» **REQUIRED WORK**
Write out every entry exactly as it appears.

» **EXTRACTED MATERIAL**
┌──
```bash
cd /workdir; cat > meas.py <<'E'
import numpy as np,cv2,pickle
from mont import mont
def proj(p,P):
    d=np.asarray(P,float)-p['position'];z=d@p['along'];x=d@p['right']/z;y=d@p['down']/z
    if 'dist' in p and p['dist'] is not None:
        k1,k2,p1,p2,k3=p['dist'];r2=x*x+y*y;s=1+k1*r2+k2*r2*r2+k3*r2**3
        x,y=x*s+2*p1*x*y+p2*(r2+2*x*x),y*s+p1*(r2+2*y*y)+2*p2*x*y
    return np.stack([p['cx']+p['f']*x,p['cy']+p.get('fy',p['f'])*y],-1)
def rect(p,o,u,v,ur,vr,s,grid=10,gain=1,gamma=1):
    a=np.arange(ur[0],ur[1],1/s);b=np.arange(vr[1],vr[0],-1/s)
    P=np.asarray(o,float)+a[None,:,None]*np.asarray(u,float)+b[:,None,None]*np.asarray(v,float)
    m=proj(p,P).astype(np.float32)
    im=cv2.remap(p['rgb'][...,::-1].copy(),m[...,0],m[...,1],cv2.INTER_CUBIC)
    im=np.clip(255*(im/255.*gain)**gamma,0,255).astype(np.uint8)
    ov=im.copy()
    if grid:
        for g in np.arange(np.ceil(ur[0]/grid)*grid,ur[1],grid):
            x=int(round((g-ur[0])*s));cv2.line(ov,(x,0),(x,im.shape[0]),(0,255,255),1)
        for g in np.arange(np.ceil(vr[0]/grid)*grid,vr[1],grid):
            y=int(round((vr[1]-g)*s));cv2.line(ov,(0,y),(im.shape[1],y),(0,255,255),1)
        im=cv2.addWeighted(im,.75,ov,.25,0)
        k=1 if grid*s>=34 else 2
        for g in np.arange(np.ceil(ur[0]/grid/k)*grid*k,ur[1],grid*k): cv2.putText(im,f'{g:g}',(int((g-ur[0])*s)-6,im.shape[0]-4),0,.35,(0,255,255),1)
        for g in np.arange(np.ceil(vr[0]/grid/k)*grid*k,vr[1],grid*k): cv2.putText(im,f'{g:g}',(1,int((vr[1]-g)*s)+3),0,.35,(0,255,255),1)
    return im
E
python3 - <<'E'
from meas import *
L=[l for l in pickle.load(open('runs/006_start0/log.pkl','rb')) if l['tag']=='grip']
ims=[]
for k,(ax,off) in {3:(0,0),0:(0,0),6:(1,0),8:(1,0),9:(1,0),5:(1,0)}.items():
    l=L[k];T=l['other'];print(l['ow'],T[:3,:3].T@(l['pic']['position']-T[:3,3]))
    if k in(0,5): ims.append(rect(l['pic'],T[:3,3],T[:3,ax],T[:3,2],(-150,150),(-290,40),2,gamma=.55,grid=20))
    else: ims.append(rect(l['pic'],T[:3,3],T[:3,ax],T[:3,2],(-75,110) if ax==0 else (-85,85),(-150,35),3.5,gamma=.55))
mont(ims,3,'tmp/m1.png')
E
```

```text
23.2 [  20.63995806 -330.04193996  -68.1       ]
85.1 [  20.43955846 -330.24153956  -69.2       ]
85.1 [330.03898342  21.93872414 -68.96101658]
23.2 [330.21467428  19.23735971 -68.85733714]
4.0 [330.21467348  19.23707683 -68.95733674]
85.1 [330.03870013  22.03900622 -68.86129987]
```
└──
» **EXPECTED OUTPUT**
```bash
cd /workdir; cat > meas.py <<'E'
import numpy as np,cv2,pickle
from mont import mont
def proj(p,P):
    d=np.asarray(P,float)-p['position'];z=d@p['along'];x=d@p['right']/z;y=d@p['down']/z
    if 'dist' in p and p['dist'] is not None:
        k1,k2,p1,p2,k3=p['dist'];r2=x*x+y*y;s=1+k1*r2+k2*r2*r2+k3*r2**3
        x,y=x*s+2*p1*x*y+p2*(r2+2*x*x),y*s+p1*(r2+2*y*y)+2*p2*x*y
    return np.stack([p['cx']+p['f']*x,p['cy']+p.get('fy',p['f'])*y],-1)
def rect(p,o,u,v,ur,vr,s,grid=10,gain=1,gamma=1):
    a=np.arange(ur[0],ur[1],1/s);b=np.arange(vr[1],vr[0],-1/s)
    P=np.asarray(o,float)+a[None,:,None]*np.asarray(u,float)+b[:,None,None]*np.asarray(v,float)
    m=proj(p,P).astype(np.float32)
    im=cv2.remap(p['rgb'][...,::-1].copy(),m[...,0],m[...,1],cv2.INTER_CUBIC)
    im=np.clip(255*(im/255.*gain)**gamma,0,255).astype(np.uint8)
    ov=im.copy()
    if grid:
        for g in np.arange(np.ceil(ur[0]/grid)*grid,ur[1],grid):
            x=int(round((g-ur[0])*s));cv2.line(ov,(x,0),(x,im.shape[0]),(0,255,255),1)
        for g in np.arange(np.ceil(vr[0]/grid)*grid,vr[1],grid):
            y=int(round((vr[1]-g)*s));cv2.line(ov,(0,y),(im.shape[1],y),(0,255,255),1)
        im=cv2.addWeighted(im,.75,ov,.25,0)
        k=1 if grid*s>=34 else 2
        for g in np.arange(np.ceil(ur[0]/grid/k)*grid*k,ur[1],grid*k): cv2.putText(im,f'{g:g}',(int((g-ur[0])*s)-6,im.shape[0]-4),0,.35,(0,255,255),1)
        for g in np.arange(np.ceil(vr[0]/grid/k)*grid*k,vr[1],grid*k): cv2.putText(im,f'{g:g}',(1,int((vr[1]-g)*s)+3),0,.35,(0,255,255),1)
    return im
E
python3 - <<'E'
from meas import *
L=[l for l in pickle.load(open('runs/006_start0/log.pkl','rb')) if l['tag']=='grip']
ims=[]
for k,(ax,off) in {3:(0,0),0:(0,0),6:(1,0),8:(1,0),9:(1,0),5:(1,0)}.items():
    l=L[k];T=l['other'];print(l['ow'],T[:3,:3].T@(l['pic']['position']-T[:3,3]))
    if k in(0,5): ims.append(rect(l['pic'],T[:3,3],T[:3,ax],T[:3,2],(-150,150),(-290,40),2,gamma=.55,grid=20))
    else: ims.append(rect(l['pic'],T[:3,3],T[:3,ax],T[:3,2],(-75,110) if ax==0 else (-85,85),(-150,35),3.5,gamma=.55))
mont(ims,3,'tmp/m1.png')
E
```

```text
23.2 [  20.63995806 -330.04193996  -68.1       ]
85.1 [  20.43955846 -330.24153956  -69.2       ]
85.1 [330.03898342  21.93872414 -68.96101658]
23.2 [330.21467428  19.23735971 -68.85733714]
4.0 [330.21467348  19.23707683 -68.95733674]
85.1 [330.03870013  22.03900622 -68.86129987]
```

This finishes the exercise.